Still no motion from anybody. I racked a round and raised the muzzle
so it pointed at Homer's chest. That sound, of the slide being worked
on a shotgun, has the amazing ability to clear your mind. It sure
helped with this bunch. All six hands reached for the sky. I moved away
from the door and motioned to the two on the bed. They got up slowly,
the girl reaching down to get some of her clothes from the floor.
"Uh-uh!"
I shouted, scaring her badly. "Kick 'em over
here." She did, and I could see there was no weapon in them. The guy
did the same. I kicked the stuff back at them, and they started to
dress.
In no more than thirty seconds they had their stuff together, which
was just a little clothing, the pound of coke, and some free-basing
equipment in a cardboard box. They slunk out the door, giving both of
us a wide berth. We followed them out and watched them down to their
car, an unbelievably rusty '60s model Oldsmobile station wagon almost
full of bald tires and packrat junk. Aunt Maria came out of room 206
with a pair of sneakers wrapped in a dirty shirt. She threw it over the
railing and it landed on the hood of the car. Homer glared up at us and
gave us the finger, then backed out recklessly, put it in forward and
tried to burn rubber on the way out. The car was too old for that, but
it did put out an impressive cloud of white smoke.

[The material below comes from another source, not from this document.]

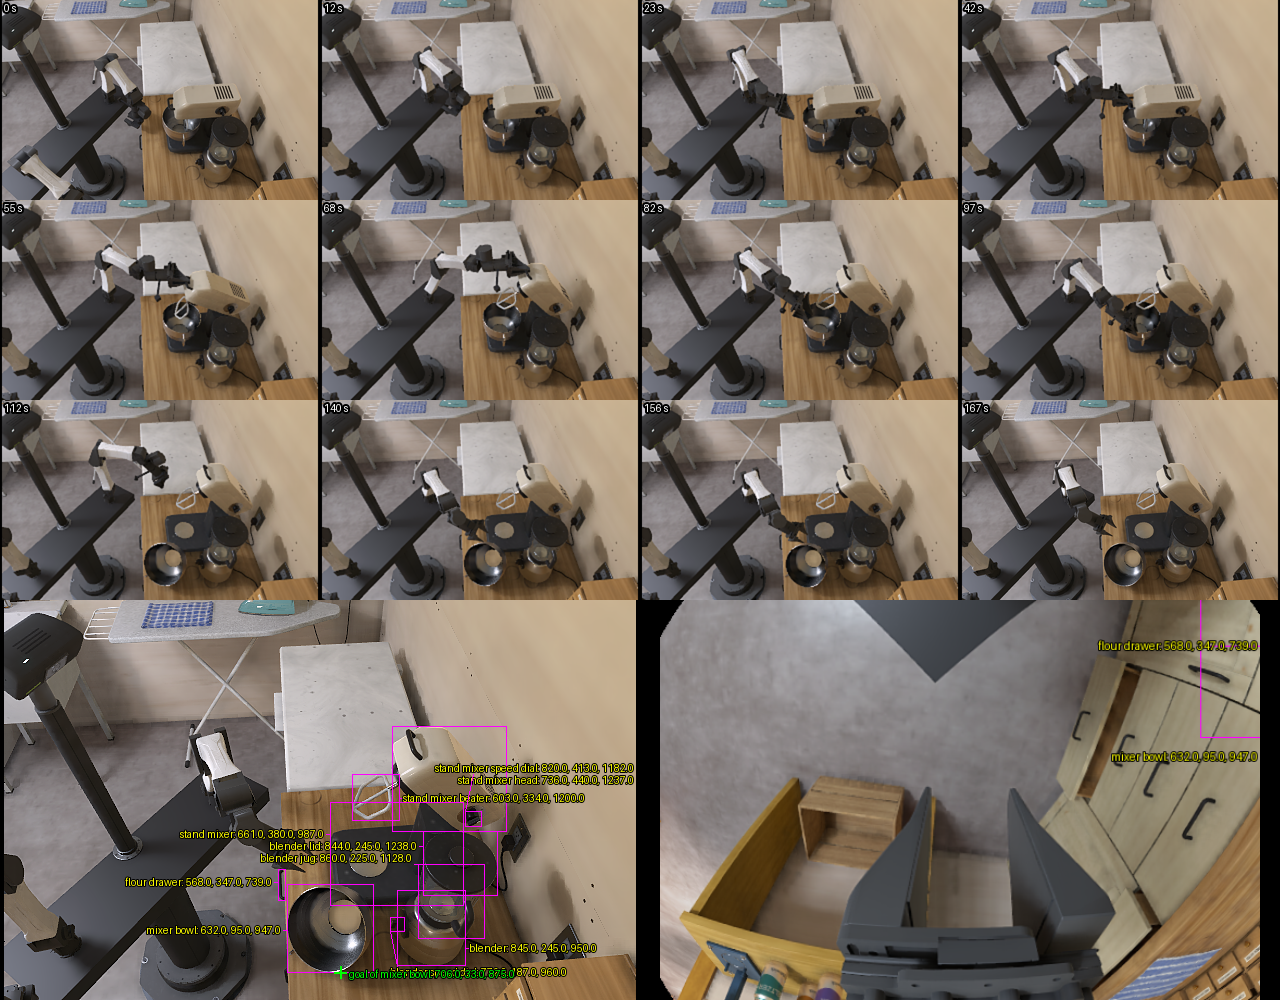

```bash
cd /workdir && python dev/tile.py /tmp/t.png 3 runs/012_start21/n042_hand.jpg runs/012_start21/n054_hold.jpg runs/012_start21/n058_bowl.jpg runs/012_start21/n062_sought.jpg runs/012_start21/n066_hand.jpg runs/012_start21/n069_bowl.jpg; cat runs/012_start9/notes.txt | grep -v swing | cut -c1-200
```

"Now can I have the gun, Mom?"
"Where are you boys... sorry, where are you young men going?"
"Somewhere else to study," I told her.
"It better not be some bar full of snow bunnies."
"No way, Mrs. Garcia."
"I'm serious. You guys come home plastered and you can sleep it off in a pool chair, 'cause I ain't letting you in."
"We'll be good."
"Manny, you clean that desk and flush the paper towels before you go."
"I was just about to suggest that myself." She looked at me hard,
trying to tell if I was kidding her again. Mom doesn't have the world's
greatest sense of humor. At last she snorted, reached up and tousled my
hair—and I wish she'd stop doing that—then took the
Mossburg and headed back for the office and the gun safe.
"Hang on just a minute, Dak." I took a roll of paper towels from the nearby maid's cart and entered 206.
It still smelled of Homer and friends. I swear, there is a junkie
smell, and if you'd smelled it as often as I have you'd never mistake
it for anything else. It happens when they've been dusting or spiking
for several years. I don't know if it's from lack of washing or
something in their sweat. I'd smelled it on Homer, but if we turned
away every person who might be using the room to fix in, we'd lose half
our income. We have to pretty much overlook personal drug use, unless
you get violent behind it. No selling, and no refining, that was our
rule.
Twice we'd had to take down meth labs after they'd been running a
few days. That's a total disaster to a motel operator. Both times we'd
had to simply seal up the room and never use it again. After those
chemicals soak into the walls for a bit, you need a permit from the
Environmental Protection Agency to open the room again. It cost
thousands of dollars in cleanup, which we just didn't have.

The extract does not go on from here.